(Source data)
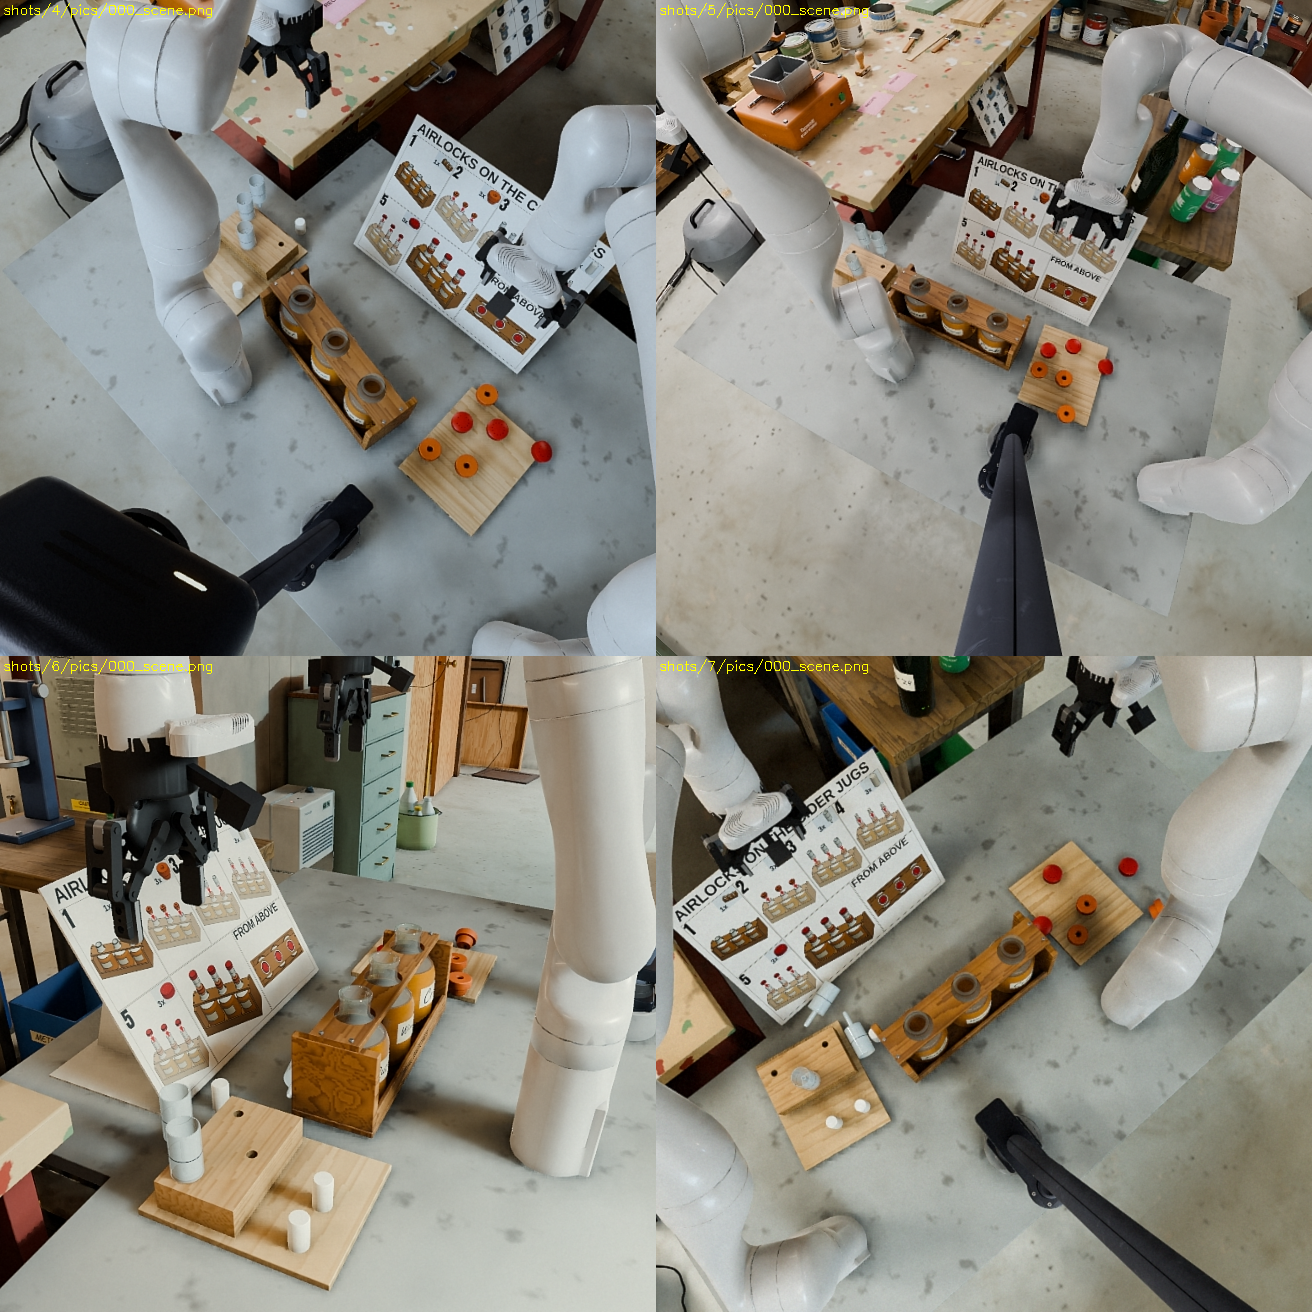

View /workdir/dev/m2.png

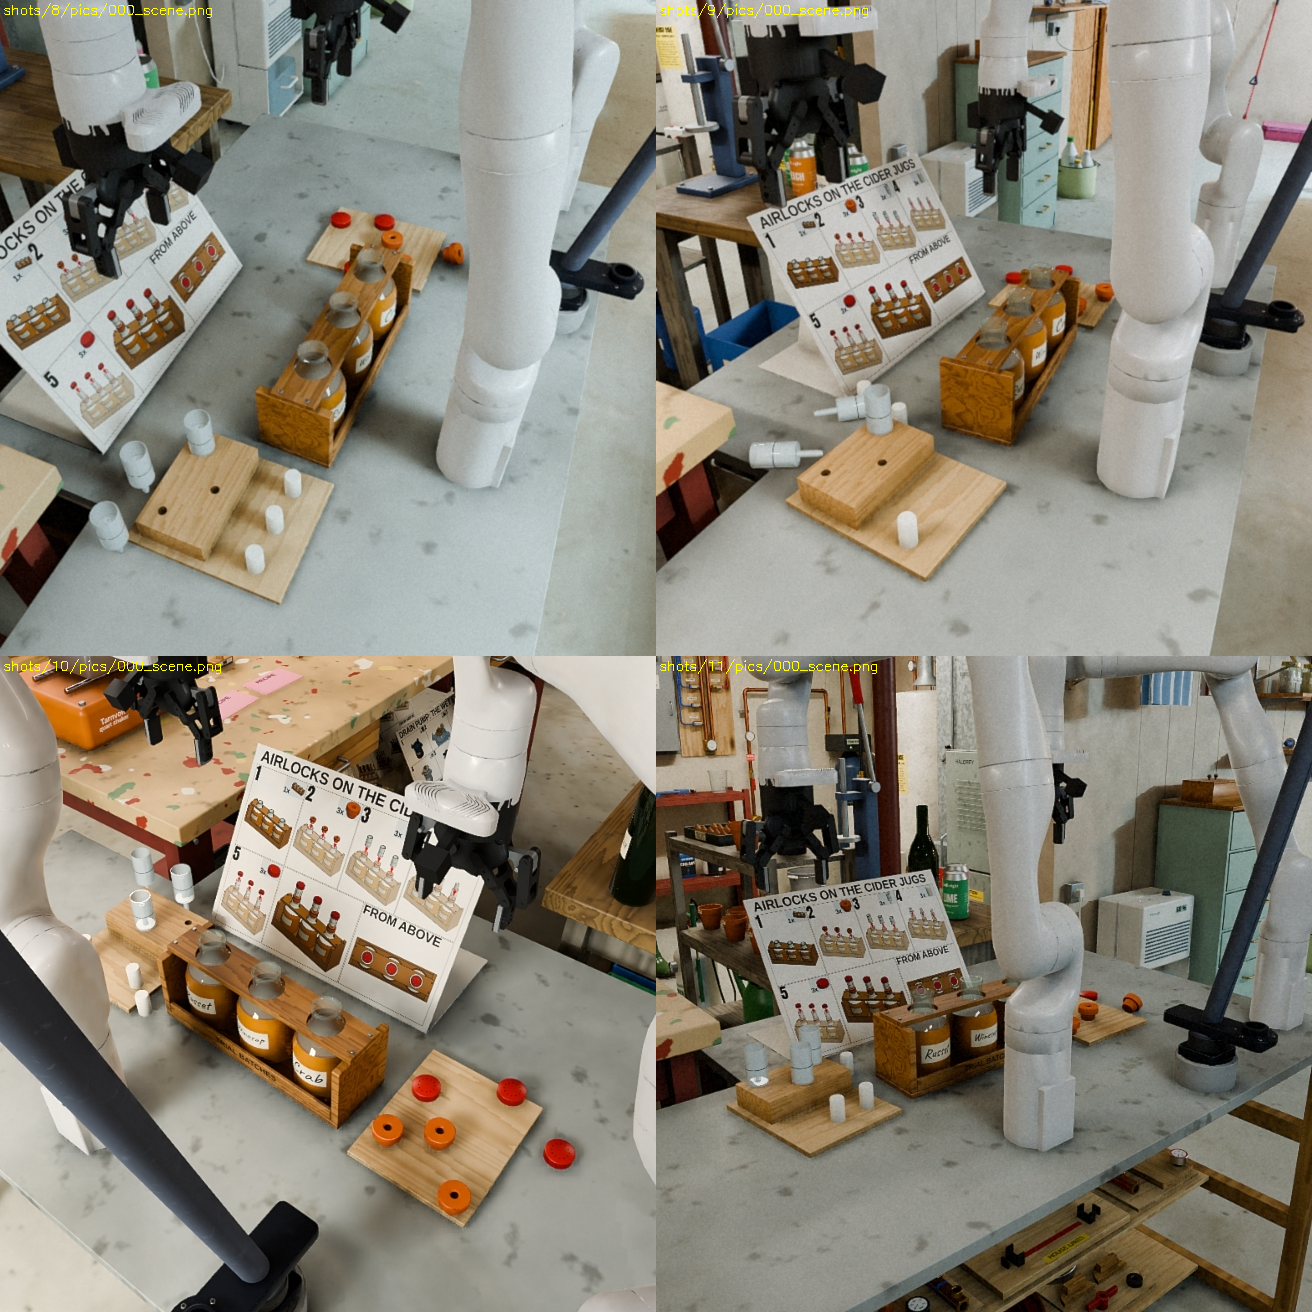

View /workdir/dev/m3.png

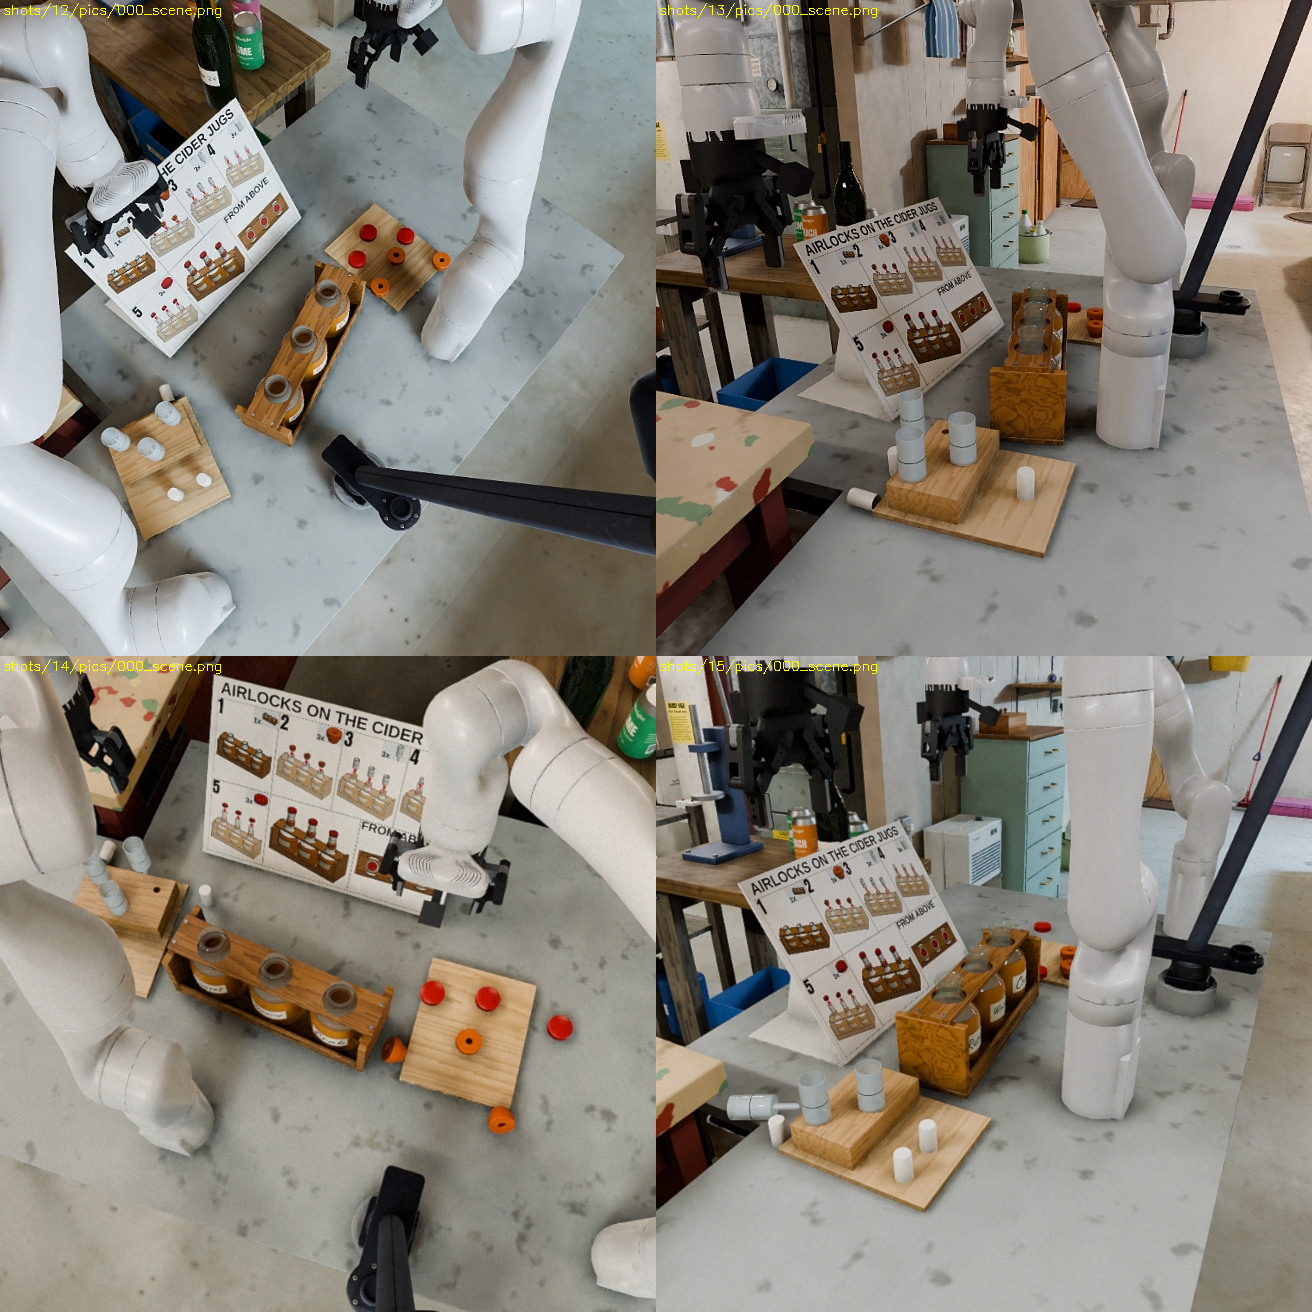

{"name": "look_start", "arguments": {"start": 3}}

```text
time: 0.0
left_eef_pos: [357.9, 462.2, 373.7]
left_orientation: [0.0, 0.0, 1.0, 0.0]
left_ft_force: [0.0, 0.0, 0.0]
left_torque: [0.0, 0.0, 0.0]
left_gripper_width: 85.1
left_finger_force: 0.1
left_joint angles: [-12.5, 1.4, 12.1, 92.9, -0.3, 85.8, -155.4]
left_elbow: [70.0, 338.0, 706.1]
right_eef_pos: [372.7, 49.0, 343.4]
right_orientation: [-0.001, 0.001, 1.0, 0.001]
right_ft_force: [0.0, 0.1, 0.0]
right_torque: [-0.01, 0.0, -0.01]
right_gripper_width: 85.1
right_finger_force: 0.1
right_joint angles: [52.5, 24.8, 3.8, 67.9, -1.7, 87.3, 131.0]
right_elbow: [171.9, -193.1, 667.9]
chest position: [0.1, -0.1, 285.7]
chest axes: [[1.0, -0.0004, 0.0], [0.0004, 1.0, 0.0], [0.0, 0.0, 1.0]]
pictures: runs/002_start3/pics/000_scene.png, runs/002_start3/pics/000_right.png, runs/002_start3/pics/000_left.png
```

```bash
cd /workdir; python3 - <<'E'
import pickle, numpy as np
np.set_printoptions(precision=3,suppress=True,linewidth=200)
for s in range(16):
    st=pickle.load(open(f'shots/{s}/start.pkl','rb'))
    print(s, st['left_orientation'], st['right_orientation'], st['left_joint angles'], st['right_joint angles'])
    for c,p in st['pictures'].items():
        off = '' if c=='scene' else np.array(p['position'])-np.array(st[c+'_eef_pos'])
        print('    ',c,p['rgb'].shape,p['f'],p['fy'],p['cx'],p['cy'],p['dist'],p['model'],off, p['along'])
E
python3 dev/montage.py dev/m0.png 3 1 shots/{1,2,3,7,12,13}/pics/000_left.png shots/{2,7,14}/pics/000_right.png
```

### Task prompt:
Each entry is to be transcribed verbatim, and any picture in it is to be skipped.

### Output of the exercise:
View /workdir/dev/m2.png


View /workdir/dev/m3.png


{"name": "look_start", "arguments": {"start": 3}}

```text
time: 0.0
left_eef_pos: [357.9, 462.2, 373.7]
left_orientation: [0.0, 0.0, 1.0, 0.0]
left_ft_force: [0.0, 0.0, 0.0]
left_torque: [0.0, 0.0, 0.0]
left_gripper_width: 85.1
left_finger_force: 0.1
left_joint angles: [-12.5, 1.4, 12.1, 92.9, -0.3, 85.8, -155.4]
left_elbow: [70.0, 338.0, 706.1]
right_eef_pos: [372.7, 49.0, 343.4]
right_orientation: [-0.001, 0.001, 1.0, 0.001]
right_ft_force: [0.0, 0.1, 0.0]
right_torque: [-0.01, 0.0, -0.01]
right_gripper_width: 85.1
right_finger_force: 0.1
right_joint angles: [52.5, 24.8, 3.8, 67.9, -1.7, 87.3, 131.0]
right_elbow: [171.9, -193.1, 667.9]
chest position: [0.1, -0.1, 285.7]
chest axes: [[1.0, -0.0004, 0.0], [0.0004, 1.0, 0.0], [0.0, 0.0, 1.0]]
pictures: runs/002_start3/pics/000_scene.png, runs/002_start3/pics/000_right.png, runs/002_start3/pics/000_left.png
```

```bash
cd /workdir; python3 - <<'E'
import pickle, numpy as np
np.set_printoptions(precision=3,suppress=True,linewidth=200)
for s in range(16):
    st=pickle.load(open(f'shots/{s}/start.pkl','rb'))
    print(s, st['left_orientation'], st['right_orientation'], st['left_joint angles'], st['right_joint angles'])
    for c,p in st['pictures'].items():
        off = '' if c=='scene' else np.array(p['position'])-np.array(st[c+'_eef_pos'])
        print('    ',c,p['rgb'].shape,p['f'],p['fy'],p['cx'],p['cy'],p['dist'],p['model'],off, p['along'])
E
python3 dev/montage.py dev/m0.png 3 1 shots/{1,2,3,7,12,13}/pics/000_left.png shots/{2,7,14}/pics/000_right.png
```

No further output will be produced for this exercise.